Creecy Outlines Ambitious Transport Reforms at SATC

Barbara Creecy, newly appointed as South Africa’s Minister of Transport, made her inaugural address at the 42nd Southern African Transport Conference in Pretoria. She highlighted the government’s dedication to addressing the sector’s challenges under the conference theme, “Upskilling and Reskilling the Transport Industry,” which emphasizes enhancing skills to meet evolving demands.

“This sector is not operating as either an effective economic facilitator or as a proper social service,” Creecy stated. “The condition of our roads, logistical and capacity issues affecting our freight network, and road safety are just a few of the problems that have plagued the sector in recent times.”

Creecy emphasized that ineffective transport systems negatively impact economic growth and investment, making it difficult for workers to commute affordably and punctually.

“Our roads and rail networks are arteries of our nation and should move people and goods safely, speedily, and affordably across the country, facilitating our connectivity with Africa and the broader world,” Creecy added.

**National Transport Initiatives**

Creecy highlighted progress in addressing national transport challenges, including the establishment of the National Logistics Crisis Committee last year, chaired by President Cyril Ramaphosa, and the adoption of the Freight Logistics Roadmap by the cabinet.

The NLCC is implementing reforms at Transnet to restore it to pre-pandemic performance levels. Additionally, Prasa is reopening passenger rail lines affected by infrastructure damage and cable theft, with 28 of 40 priority lines now operational.

As of March this year, 256 stations are functional in cities across the country, with ongoing efforts to open more strategic commuter and rail corridors under the rail policy approved by the cabinet in 2023.

**Road Safety Priorities**

Creecy identified road safety as a key priority.

“We cannot normalize a situation in which more than 12,000 people are killed on our roads every year,” she said. “Nor can our country continue to sustain the cost of more than 10,000 fatal crashes, which the Road Traffic Management Corporation estimates cost R186 billion or 3% of the South African GDP annually. We must ensure the country’s roads are safer for those who use them.”

**Enhancing Public Transport**

Creecy also pledged to collaborate with the taxi sector, which carries an estimated 80% of South Africans using public transport.

“I pledge to ensure it takes its place in a safer, greener transport ecosystem,” she said. “We must work together to decrease levels of conflict and violence which pose a significant risk to the sector and commuters.”

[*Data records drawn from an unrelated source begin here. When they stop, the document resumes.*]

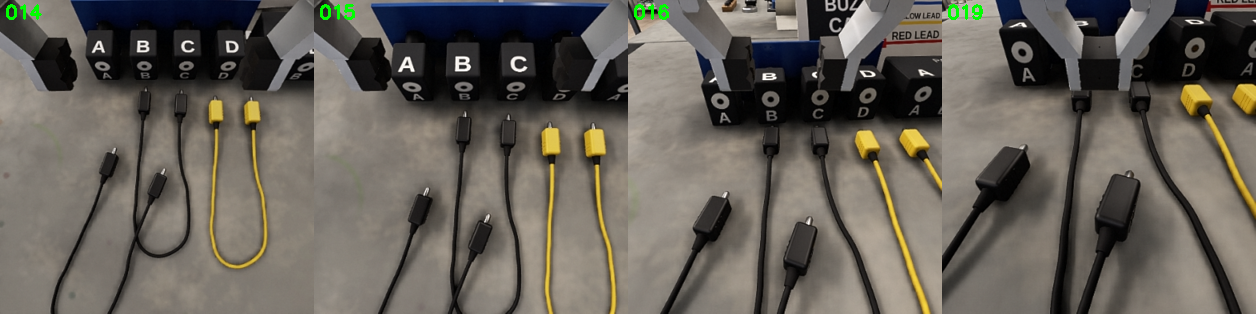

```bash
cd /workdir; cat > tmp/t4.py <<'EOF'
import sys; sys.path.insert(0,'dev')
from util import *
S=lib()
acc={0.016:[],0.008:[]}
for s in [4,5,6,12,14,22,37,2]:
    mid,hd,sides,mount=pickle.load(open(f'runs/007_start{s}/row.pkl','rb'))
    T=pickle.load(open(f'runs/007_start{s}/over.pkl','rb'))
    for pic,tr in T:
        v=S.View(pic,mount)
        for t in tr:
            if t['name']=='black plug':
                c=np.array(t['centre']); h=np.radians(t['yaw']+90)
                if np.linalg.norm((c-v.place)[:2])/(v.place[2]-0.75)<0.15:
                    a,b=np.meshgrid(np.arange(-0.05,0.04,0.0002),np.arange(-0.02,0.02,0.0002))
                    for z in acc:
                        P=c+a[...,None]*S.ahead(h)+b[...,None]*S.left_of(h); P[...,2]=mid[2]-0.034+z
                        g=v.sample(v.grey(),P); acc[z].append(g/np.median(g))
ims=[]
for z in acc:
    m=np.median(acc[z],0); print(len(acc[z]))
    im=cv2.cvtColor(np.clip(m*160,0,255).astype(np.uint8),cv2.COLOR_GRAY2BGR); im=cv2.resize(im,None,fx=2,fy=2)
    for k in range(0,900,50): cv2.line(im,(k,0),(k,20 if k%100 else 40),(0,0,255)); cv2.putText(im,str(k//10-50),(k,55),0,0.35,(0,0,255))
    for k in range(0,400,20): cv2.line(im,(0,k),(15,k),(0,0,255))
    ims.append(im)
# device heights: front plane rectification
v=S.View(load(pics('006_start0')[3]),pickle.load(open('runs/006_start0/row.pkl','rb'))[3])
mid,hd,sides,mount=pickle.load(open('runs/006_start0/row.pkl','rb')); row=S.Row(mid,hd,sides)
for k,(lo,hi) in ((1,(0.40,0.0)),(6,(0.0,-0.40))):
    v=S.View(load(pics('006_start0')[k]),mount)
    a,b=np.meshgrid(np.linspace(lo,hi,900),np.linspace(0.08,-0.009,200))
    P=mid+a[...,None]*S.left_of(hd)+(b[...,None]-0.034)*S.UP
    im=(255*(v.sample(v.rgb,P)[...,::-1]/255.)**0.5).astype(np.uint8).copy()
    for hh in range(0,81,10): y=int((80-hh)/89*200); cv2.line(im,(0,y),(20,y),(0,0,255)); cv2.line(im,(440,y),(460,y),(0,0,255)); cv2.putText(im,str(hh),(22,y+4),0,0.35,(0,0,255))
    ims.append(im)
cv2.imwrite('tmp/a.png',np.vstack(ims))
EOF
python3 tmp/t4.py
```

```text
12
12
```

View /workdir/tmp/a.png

Recognizing the conference’s focus on skills development, Creecy noted the significant changes in the transport industry driven by digital technology and renewable energy advancements.

“The Department of Transport Green Transport Strategy can ensure our development objectives align with our climate change mitigation laws,” she said. “Implementing this strategy will be a priority for the next term of government in an era of hyper-globalization.” Another priority is finalizing the long-outstanding strategy for devolution of urban commuter rail services.

Creecy also envisioned leveraging South Africa’s position as a gateway to Africa and its geopolitical relationships through BRICS and the African Continental Free Trade Agreement.

“New technologies and global imperatives will fundamentally alter the skills required in the transport sector,” Creecy concluded. “But equally importantly, they will open up new industries, new opportunities, and new forms of economic access, ownership, and employment.”

The SATC will continue until July 11.